Hard science fiction is defined by a particular constraint: the scientific speculation must be grounded in actual science, or at least in a coherent extrapolation from it. The physics, the biology, the information theory — these are not decorative. They are the premise, and the story is what happens when the premise is taken seriously. The best hard SF is not a lecture with characters. It is fiction that could not exist without the science, fiction in which the ideas generate the drama rather than illustrating it.
The canonical titles in the genre include works by Hal Clement, Arthur C. Clarke, and Greg Egan, whose Permutation City and Diaspora remain the most philosophically demanding SF published in English. Kim Stanley Robinson's Mars trilogy is hard SF at its most ambitious in scope — terraforming as a problem in atmospheric chemistry, biology, and political economy, all of it grounded in research. Vernor Vinge's A Fire Upon the Deep introduced the concept of Zones of Thought, one of the most elegant hard SF premises of the 1990s. And Andy Weir's The Martian, whatever its literary limitations, is the most rigorous recent example of survival-as-engineering-problem in the genre's history.

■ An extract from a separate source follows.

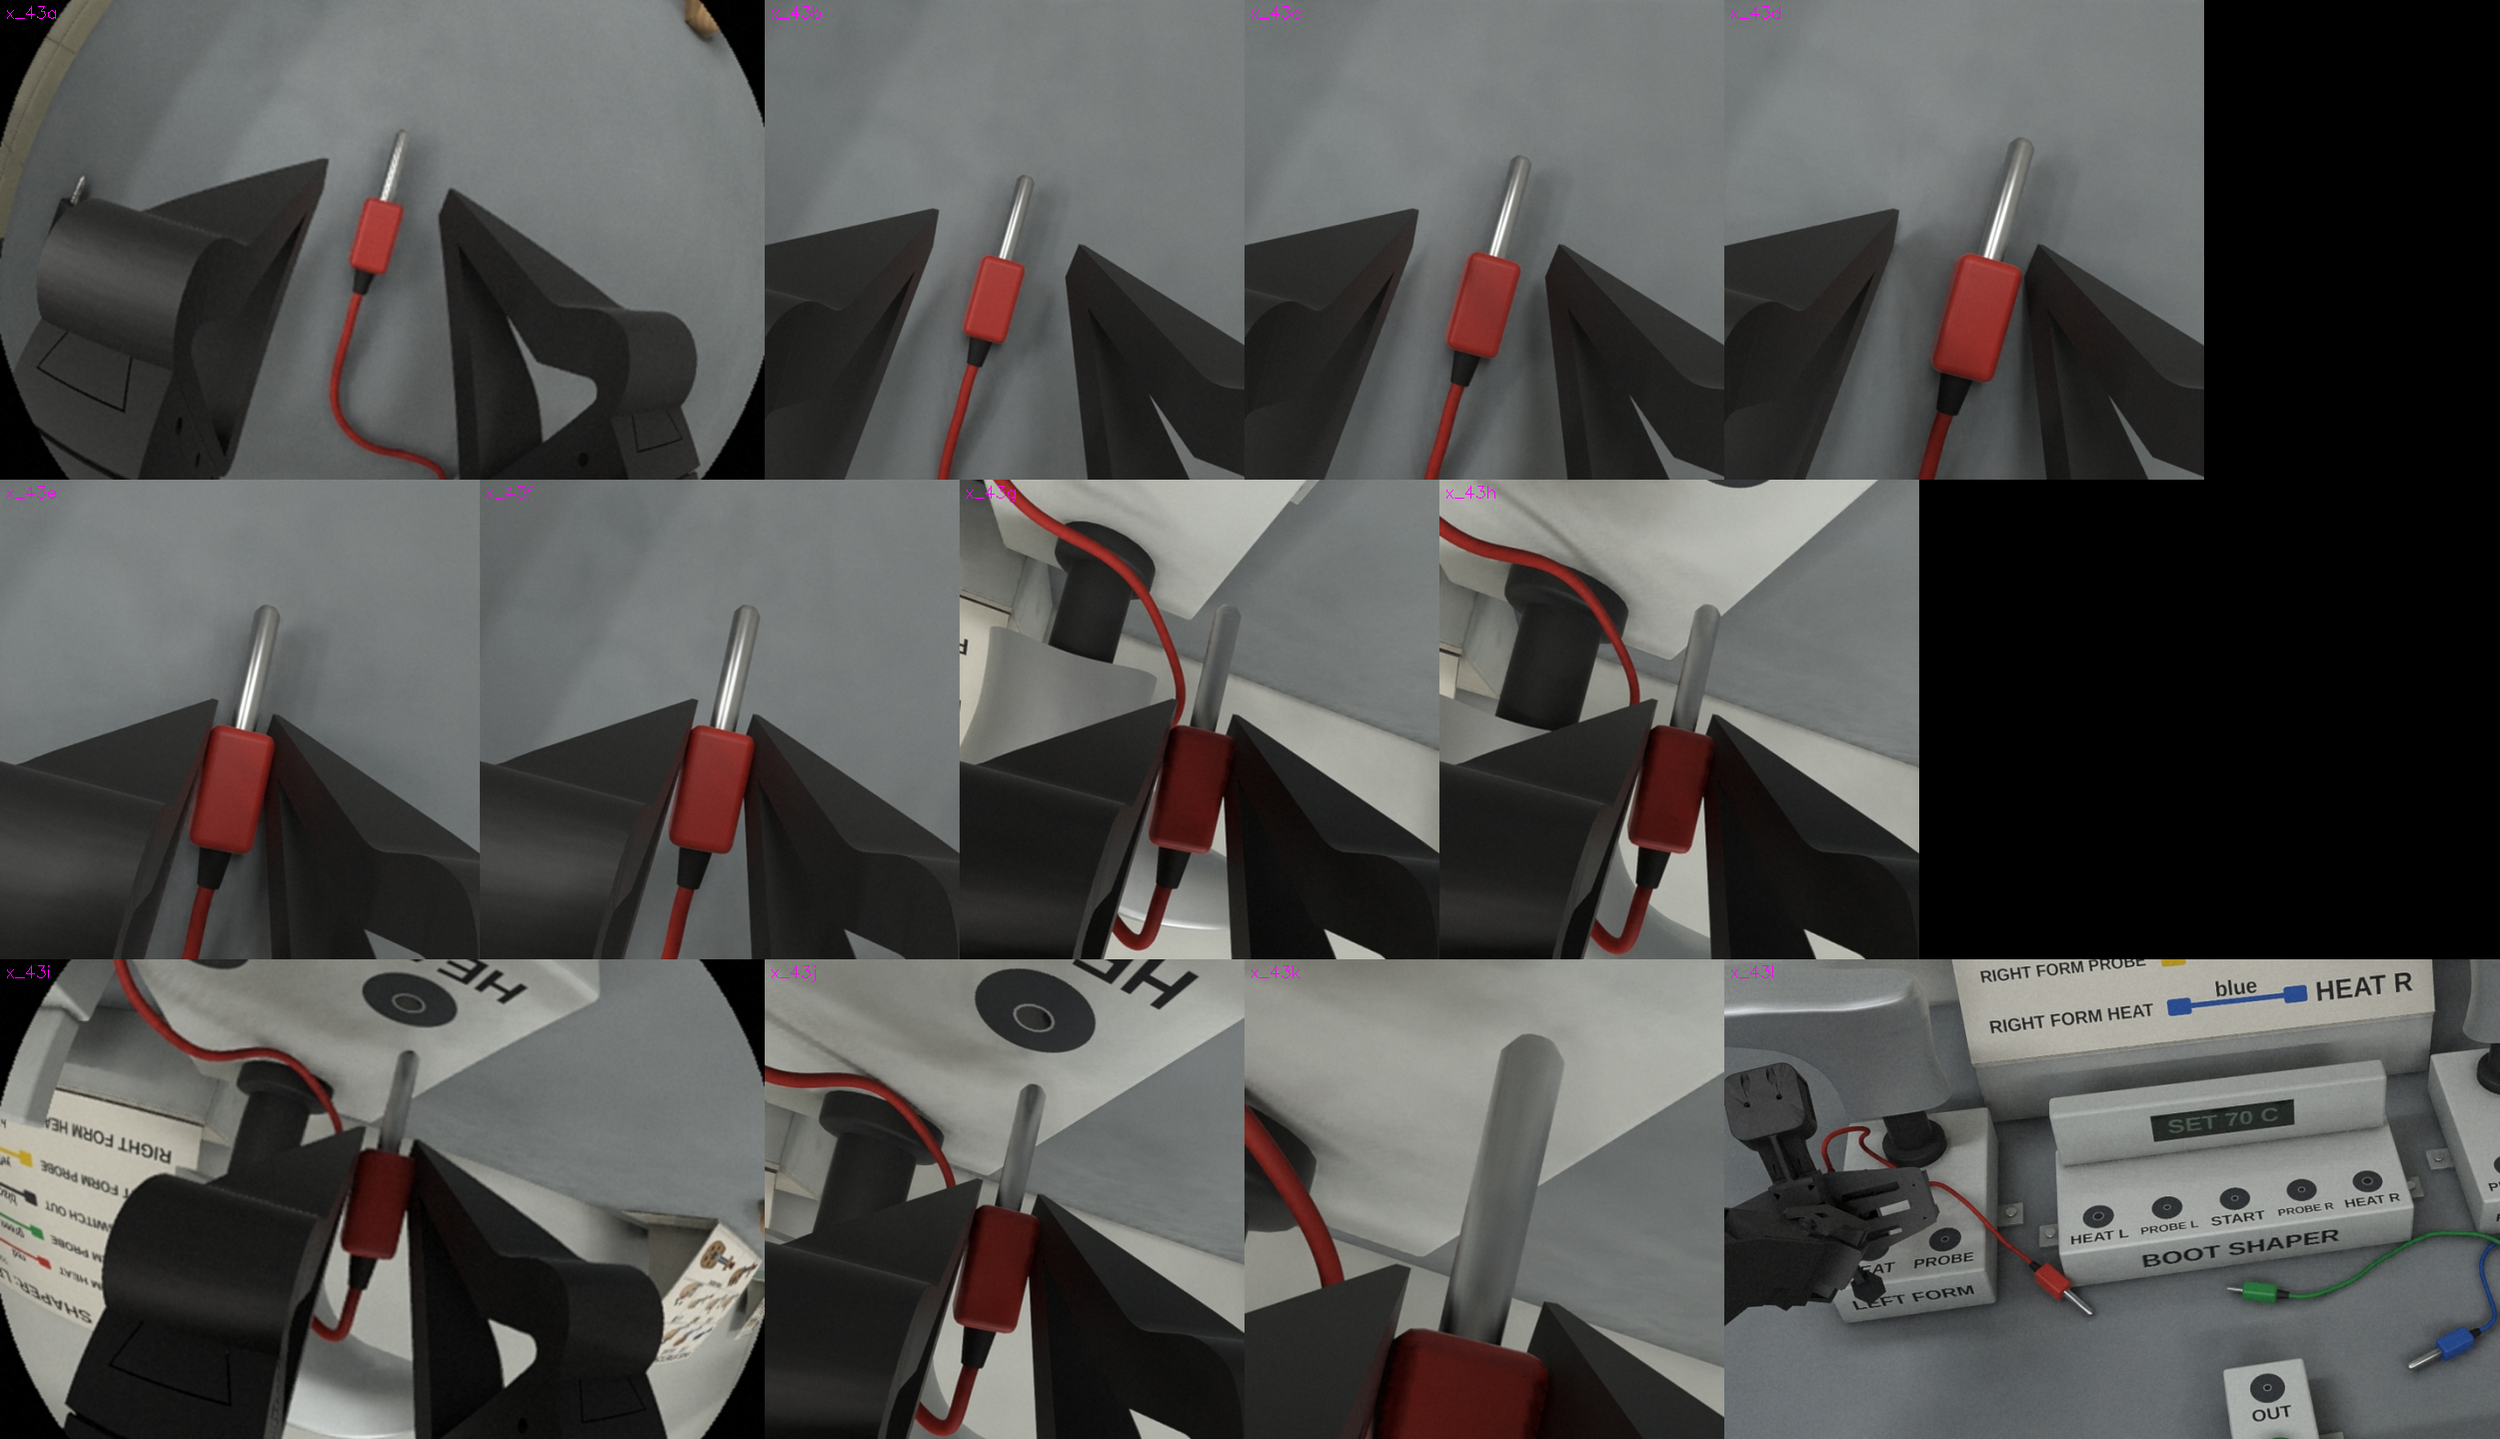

What distinguishes the best hard SF from merely competent hard SF is a question worth spending time on. Clement's Mission of Gravity features a planet with extreme gravity at the poles and nearly none at the equator — the entire plot is generated by the physical properties of the setting. Egan's fiction tends to go further: in Diaspora, the posthuman characters are defined by what it means to have a substrate-independent existence, and the plot is a consequence of working out what that actually entails in a universe with the physics of ours. The science is not incidental. It is the character.
Allo's shelves lean toward literary fiction and natural history, but the book that comes closest to the spirit of hard SF in the catalog is Gödel, Escher, Bach by Douglas Hofstadter. It is not science fiction, but it is the kind of book that hard SF aspires to be: a rigorous intellectual structure in which ideas about formal systems, self-reference, and emergence are explored through the interplay of multiple registers — fugues, dialogues, theorems, visual paradoxes. Hofstadter is doing formally what hard SF does narratively: taking a set of real intellectual constraints and finding what space they open up. If you've been reading Egan and want something adjacent in spirit but different in form, this is it.
The tradition's weaknesses are worth naming too. Hard SF has historically been strong on concepts and weak on character — the drama of ideas tends to crowd out the drama of people. The genre has also been shaped by a demographic that has not always been curious about perspectives outside it, which has limited the range of premises it explores. The newer generation of writers working in the tradition — Becky Chambers at the softer end, Arkady Martine and Yoon Ha Lee at a harder formalist end — are correcting both of these. A Memory Called Empire by Martine is not hard SF in the Clement sense, but it takes seriously the epistemic and political problems of empire in a way that earlier hard SF rarely did.
What the genre offers at its best is a particular kind of cognitive pleasure — the satisfaction of understanding how something works, and then of watching the full implications of that understanding be traced through a narrative. It is the feeling of competence extended into imaginary space. The best hard SF makes you feel smarter, not because it flatters you, but because the rigor of the premise requires you to actually follow the argument. That is a rare thing in fiction, and worth seeking out.